Quando si è pronti al sacrificio di sé per princìpi di giustizia e di eguaglianza che sono superiori al singolo individuo, e nello stesso tempo mettano l’individuo al centro dell’interesse della collettività.
Quando essere italiani comporta assunzione di responsabilità per ogni evento che accade davanti alle nostre coscienze, allora io mi sento italiano, ma senza che questo sentirmi parte di un popolo e della sua storia implichi alcuna esclusione di coloro i quali a questa storia non hanno preso parte.
Io sono un italiano che si sente cittadino di un mondo che deve sentirsi cittadino dell’universo senza che questo includa alcun senso di proprietà.
W l’Italia, sempre!
Un piccolo “Inno l’ho scritto anch’io:
Son centocinquanta i tuoi anni, Italietta
ma non li dimostri, sei ancora bambina.
Sei bella, ma cresci seppur senza fretta,
così che potremo chiamar “signorina”
la bella fanciulla che tu diverrai
appena nei polsi la forza tu avrai
per dar un bel colpo e scrollarti di dosso
le zecche e le pulci che gravan sul cuore.
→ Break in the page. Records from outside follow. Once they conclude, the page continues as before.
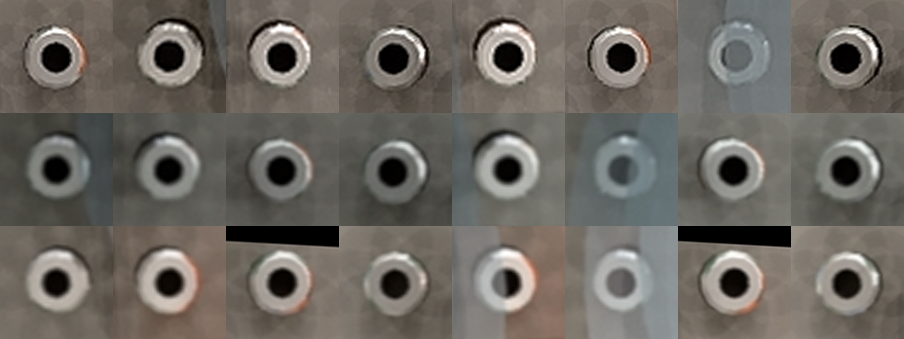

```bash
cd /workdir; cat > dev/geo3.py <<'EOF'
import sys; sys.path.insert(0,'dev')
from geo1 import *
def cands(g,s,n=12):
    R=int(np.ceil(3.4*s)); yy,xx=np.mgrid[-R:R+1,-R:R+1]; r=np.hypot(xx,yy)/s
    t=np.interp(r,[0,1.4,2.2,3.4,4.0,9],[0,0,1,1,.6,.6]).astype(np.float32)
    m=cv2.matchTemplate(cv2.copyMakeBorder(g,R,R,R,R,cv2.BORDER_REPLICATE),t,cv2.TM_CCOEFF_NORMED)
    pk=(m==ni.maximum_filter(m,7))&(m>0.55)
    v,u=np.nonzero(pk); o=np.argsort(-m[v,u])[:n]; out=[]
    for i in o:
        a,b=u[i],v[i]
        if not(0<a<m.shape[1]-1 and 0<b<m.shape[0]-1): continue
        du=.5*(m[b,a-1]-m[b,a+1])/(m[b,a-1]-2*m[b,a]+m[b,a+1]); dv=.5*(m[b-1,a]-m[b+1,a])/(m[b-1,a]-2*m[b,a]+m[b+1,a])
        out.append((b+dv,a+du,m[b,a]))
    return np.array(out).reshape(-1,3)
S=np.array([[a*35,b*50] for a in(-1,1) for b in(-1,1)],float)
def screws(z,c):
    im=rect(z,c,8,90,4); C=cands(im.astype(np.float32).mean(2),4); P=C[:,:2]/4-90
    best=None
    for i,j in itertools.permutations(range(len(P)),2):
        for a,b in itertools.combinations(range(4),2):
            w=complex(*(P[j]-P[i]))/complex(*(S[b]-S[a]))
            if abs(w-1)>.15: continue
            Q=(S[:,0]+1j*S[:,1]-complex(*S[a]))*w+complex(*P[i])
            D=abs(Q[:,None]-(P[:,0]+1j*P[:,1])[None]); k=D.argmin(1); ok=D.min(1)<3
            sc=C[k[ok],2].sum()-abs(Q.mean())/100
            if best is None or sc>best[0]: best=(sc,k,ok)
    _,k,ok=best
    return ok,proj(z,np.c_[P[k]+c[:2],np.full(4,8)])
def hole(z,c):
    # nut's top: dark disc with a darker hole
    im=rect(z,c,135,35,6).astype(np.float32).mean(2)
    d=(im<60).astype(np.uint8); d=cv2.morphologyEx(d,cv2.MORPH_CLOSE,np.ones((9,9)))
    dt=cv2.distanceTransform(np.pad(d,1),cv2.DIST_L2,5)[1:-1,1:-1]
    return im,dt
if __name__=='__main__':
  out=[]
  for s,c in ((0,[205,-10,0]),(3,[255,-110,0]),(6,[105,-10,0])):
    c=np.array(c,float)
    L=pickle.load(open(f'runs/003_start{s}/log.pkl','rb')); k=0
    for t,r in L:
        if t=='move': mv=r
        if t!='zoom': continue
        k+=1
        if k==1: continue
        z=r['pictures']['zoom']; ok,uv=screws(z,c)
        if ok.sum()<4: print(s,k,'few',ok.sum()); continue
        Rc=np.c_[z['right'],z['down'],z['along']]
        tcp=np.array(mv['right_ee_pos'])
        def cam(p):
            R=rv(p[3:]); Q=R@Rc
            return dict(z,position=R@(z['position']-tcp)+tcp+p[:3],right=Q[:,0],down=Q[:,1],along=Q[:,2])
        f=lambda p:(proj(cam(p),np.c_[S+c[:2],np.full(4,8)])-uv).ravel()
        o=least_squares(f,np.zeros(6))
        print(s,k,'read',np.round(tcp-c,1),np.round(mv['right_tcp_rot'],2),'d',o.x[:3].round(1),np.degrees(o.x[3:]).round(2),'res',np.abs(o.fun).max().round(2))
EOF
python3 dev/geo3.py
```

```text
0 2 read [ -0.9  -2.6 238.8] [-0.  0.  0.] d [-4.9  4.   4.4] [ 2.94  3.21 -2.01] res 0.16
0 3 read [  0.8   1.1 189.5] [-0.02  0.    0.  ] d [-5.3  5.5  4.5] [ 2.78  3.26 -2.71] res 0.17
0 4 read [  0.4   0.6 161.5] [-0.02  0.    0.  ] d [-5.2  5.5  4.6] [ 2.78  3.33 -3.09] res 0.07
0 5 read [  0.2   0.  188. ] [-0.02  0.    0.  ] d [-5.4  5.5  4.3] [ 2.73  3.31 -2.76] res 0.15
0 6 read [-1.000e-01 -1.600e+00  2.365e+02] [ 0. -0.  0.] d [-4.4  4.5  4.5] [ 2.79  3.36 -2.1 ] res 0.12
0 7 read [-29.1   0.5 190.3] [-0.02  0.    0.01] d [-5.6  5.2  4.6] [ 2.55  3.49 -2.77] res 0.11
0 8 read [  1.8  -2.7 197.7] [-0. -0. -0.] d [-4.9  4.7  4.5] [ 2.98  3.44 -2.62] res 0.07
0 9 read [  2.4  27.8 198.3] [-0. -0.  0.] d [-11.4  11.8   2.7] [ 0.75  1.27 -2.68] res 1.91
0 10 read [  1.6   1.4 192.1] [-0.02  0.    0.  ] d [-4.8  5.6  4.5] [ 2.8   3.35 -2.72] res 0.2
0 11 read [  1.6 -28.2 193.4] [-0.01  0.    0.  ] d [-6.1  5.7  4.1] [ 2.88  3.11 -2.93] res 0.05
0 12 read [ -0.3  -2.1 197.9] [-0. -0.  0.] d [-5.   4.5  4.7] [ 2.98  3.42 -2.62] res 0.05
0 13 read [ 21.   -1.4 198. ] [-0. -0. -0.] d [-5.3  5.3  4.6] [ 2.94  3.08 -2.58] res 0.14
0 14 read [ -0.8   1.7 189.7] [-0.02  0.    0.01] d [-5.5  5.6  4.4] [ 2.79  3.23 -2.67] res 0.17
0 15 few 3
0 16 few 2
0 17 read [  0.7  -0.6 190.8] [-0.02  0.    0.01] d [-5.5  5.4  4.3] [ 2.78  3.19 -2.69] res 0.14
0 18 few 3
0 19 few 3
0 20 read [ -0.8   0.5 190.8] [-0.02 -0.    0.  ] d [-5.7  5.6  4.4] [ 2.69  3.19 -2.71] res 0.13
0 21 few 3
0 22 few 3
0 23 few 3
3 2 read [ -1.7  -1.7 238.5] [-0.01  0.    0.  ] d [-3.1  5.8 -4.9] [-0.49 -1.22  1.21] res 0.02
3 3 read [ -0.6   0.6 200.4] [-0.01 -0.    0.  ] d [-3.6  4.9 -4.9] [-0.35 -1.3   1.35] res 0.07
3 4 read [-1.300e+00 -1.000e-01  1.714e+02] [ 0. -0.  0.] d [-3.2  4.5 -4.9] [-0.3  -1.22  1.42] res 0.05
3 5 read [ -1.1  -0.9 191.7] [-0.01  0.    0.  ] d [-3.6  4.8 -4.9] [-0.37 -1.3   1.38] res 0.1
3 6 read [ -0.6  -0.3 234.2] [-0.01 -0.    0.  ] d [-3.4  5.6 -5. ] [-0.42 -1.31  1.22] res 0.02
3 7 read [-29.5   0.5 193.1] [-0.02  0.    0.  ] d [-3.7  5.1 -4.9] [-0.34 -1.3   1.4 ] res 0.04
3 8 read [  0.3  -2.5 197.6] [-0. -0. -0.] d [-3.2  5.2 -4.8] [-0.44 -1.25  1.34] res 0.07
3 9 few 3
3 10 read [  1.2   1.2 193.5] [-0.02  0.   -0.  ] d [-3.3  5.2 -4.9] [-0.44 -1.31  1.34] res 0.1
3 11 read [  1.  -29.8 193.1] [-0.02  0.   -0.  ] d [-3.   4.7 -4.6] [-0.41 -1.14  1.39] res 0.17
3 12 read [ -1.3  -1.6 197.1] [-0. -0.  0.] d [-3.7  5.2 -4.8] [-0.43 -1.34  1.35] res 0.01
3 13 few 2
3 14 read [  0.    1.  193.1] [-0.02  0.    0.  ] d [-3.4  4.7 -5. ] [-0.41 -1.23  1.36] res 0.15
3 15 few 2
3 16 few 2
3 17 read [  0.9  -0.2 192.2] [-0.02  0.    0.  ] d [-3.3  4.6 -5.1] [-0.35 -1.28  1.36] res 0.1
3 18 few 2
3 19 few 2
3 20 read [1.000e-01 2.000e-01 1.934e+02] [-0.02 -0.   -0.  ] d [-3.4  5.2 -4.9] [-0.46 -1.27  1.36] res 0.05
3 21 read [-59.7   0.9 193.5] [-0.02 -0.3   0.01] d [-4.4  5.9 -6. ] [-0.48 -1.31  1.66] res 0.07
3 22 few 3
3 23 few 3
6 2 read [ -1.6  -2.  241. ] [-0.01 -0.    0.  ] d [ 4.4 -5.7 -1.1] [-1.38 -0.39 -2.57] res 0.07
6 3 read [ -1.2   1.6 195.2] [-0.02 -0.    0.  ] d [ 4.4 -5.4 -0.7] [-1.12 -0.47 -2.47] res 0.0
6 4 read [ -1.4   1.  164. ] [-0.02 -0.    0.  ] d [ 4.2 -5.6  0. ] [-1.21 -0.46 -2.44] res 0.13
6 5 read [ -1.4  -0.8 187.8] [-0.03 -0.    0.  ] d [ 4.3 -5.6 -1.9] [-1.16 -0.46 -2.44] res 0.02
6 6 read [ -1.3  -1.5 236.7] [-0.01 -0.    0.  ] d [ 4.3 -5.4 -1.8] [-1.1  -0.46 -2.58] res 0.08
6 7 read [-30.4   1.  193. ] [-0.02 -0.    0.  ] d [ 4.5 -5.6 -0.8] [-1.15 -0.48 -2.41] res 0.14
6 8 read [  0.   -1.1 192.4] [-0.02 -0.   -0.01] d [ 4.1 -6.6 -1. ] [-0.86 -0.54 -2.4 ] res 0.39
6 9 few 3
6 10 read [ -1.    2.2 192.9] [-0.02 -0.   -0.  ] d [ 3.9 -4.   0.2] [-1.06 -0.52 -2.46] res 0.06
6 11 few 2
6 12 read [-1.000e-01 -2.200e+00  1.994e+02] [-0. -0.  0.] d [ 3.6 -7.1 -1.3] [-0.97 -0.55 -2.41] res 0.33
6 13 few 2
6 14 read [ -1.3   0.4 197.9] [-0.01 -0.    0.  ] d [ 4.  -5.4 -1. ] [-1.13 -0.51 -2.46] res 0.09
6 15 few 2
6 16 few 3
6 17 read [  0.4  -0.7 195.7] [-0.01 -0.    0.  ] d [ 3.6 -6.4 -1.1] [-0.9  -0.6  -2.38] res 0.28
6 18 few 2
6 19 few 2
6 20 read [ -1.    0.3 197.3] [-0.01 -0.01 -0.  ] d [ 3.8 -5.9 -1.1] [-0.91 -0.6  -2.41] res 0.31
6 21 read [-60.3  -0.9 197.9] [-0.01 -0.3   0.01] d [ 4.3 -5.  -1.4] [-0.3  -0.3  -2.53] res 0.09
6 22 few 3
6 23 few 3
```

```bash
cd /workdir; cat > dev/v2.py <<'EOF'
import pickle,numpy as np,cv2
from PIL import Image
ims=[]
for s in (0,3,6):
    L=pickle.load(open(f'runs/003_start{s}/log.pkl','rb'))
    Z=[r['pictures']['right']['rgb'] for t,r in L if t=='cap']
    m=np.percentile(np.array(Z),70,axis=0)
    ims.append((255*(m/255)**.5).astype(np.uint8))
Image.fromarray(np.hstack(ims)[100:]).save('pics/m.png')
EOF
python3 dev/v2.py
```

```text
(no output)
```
Affronta ‘sti vermi , ‘sti nani senz’osso!
Disperdili al vento edd attenua il dolore.
Son polvere neutra son solo arroganti
cresciuti nell’odio, non sono dei santi:
perciò tu, per crescere in modo normale,
scatenati e picchia, farai poco male!
Auguri di cuore mia Italia perfetta
ti voglio un gran bene, lo sai, t’amo tanto:
perciò per uscire da questa disdetta
anch’io lotterò rimanendoti accanto.